Art. 26. A partir de um ano da publicação deste Decreto, o Poder Público, as empresas concessionárias de serviços públicos e os órgãos da administração pública federal, direta e indireta devem garantir às pessoas surdas o tratamento diferenciado, por meio do uso e difusão de Libras e da tradução e interpretação de Libras - Língua Portuguesa, realizados por servidores e empregados

capacitados para essa função, bem como o acesso às tecnologias de informação, conforme prevê o Decreto no 5.296, de 2004.

§ 1o As instituições de que trata o caput devem dispor de, pelo menos, cinco por cento de servidores, funcionários e empregados capacitados para o uso e interpretação da Libras.

§ 2o O Poder Público, os órgãos da administração pública estadual, municipal e do Distrito Federal, e as empresas privadas que detêm concessão ou permissão de serviços públicos buscarão implementar as medidas referidas neste artigo como meio de assegurar às pessoas surdas ou com deficiência auditiva o tratamento diferenciado, previsto no caput.
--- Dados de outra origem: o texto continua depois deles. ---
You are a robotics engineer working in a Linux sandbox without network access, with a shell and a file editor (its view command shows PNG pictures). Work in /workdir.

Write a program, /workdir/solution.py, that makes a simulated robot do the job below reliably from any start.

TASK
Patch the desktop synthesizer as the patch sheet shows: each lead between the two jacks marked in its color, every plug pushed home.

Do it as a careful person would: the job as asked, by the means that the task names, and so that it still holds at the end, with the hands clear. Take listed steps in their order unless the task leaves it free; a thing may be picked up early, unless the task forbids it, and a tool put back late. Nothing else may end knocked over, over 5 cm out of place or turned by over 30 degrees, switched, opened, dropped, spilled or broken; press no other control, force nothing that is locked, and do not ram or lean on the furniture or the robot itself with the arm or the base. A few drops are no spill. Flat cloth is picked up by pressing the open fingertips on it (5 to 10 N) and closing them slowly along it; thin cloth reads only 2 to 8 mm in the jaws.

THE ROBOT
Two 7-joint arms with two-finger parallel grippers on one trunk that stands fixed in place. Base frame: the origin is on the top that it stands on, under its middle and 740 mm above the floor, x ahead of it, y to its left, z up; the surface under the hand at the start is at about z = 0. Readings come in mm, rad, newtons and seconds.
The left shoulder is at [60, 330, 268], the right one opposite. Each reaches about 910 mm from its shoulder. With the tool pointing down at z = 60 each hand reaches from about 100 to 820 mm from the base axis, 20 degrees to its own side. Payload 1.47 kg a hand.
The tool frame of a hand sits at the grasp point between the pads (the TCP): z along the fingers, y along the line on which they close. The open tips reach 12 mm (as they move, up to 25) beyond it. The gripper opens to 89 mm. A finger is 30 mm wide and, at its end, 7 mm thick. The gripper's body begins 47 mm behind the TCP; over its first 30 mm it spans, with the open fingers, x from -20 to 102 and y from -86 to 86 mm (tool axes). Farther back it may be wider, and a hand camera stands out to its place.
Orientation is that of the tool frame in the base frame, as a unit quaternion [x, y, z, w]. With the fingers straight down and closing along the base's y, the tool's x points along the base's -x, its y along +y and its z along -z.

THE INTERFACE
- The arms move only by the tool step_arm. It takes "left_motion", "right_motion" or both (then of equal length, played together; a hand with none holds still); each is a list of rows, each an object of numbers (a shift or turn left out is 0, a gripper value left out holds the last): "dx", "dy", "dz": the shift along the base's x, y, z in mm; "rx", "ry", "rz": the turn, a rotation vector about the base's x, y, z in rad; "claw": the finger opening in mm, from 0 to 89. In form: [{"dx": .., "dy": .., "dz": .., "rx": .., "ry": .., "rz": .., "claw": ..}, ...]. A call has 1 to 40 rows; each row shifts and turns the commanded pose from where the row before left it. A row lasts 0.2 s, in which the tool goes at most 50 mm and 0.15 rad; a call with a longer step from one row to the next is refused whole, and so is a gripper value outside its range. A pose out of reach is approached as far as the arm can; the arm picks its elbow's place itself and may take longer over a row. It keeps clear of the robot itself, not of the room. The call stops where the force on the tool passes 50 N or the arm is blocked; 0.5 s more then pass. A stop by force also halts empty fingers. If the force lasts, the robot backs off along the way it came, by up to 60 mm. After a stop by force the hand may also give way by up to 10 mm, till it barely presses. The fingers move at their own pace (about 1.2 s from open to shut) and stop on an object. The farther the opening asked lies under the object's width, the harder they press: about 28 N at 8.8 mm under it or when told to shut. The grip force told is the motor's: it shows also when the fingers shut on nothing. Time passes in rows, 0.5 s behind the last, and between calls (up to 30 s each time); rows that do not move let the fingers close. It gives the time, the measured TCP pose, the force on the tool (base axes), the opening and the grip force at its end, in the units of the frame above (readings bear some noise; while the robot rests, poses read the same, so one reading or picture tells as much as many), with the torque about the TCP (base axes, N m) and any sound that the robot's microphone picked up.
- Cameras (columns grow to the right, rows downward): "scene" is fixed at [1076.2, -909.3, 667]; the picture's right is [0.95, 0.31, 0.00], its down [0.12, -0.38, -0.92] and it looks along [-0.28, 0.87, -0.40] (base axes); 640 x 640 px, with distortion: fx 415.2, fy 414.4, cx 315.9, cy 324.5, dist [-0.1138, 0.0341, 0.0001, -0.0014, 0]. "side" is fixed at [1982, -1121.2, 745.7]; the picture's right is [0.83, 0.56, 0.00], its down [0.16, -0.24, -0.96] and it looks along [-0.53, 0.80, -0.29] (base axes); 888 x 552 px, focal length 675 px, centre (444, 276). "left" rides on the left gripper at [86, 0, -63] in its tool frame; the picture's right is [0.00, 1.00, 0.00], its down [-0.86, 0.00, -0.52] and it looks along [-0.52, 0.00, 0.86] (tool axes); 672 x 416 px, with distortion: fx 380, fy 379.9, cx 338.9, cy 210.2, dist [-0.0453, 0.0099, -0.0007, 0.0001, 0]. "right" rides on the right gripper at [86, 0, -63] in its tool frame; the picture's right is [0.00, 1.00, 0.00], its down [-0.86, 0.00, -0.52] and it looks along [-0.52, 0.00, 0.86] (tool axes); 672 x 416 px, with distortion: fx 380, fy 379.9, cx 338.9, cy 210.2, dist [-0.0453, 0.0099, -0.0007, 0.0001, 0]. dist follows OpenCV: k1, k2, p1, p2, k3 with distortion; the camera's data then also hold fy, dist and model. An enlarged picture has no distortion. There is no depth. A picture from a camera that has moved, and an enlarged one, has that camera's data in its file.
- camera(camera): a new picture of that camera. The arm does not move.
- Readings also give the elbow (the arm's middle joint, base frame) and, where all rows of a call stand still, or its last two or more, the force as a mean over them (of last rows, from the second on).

Art. 27. No âmbito da administração pública federal, direta e indireta, bem como das empresas que detêm concessão e permissão de serviços públicos federais, os serviços prestados por servidores e empregados capacitados para utilizar a Libras e realizar a tradução e interpretação de Libras - Língua Portuguesa estão sujeitos a padrões de controle de atendimento e a avaliação da satisfação do usuário dos serviços públicos, sob a coordenação da Secretaria de Gestão do Ministério do Planejamento, Orçamento e Gestão, em conformidade com o Decreto no 3.507, de 13 de junho de 2000.

Parágrafo único. Caberá à administração pública no âmbito estadual, municipal e do Distrito Federal disciplinar, em regulamento próprio, os padrões de controle do atendimento e avaliação da satisfação do usuário dos serviços públicos, referido no caput.

CAPÍTULO IX

DAS DISPOSIÇÕES FINAIS

Art. 28. Os órgãos da administração pública federal, direta e indireta, devem incluir em seus orçamentos anuais e plurianuais dotações destinadas a viabilizar ações previstas neste Decreto, prioritariamente as relativas à formação, capacitação e qualificação de professores, servidores e empregados para o uso e difusão da Libras e à realização da tradução e interpretação de Libras - Língua Portuguesa, a partir de um ano da publicação deste Decreto.

Art. 29. O Distrito Federal, os Estados e os Municípios, no âmbito de suas competências, definirão os instrumentos para a efetiva implantação e o controle do uso e difusão de Libras e de sua tradução e interpretação, referidos nos dispositivos deste Decreto.

Art. 30. Os órgãos da administração pública estadual, municipal e do Distrito Federal, direta e indireta, viabilizarão as ações previstas neste Decreto com dotações específicas em seus orçamentos anuais e plurianuais, prioritariamente as relativas à formação, capacitação e qualificação de professores, servidores e empregados para o uso e difusão da Libras e à realização da tradução e interpretação de Libras - Língua Portuguesa, a partir de um ano da publicação deste Decreto.

Art. 31. Este Decreto entra em vigor na data de sua publicação.

Brasília, 22 de dezembro de 2005; 184o da Independência e 117o da República.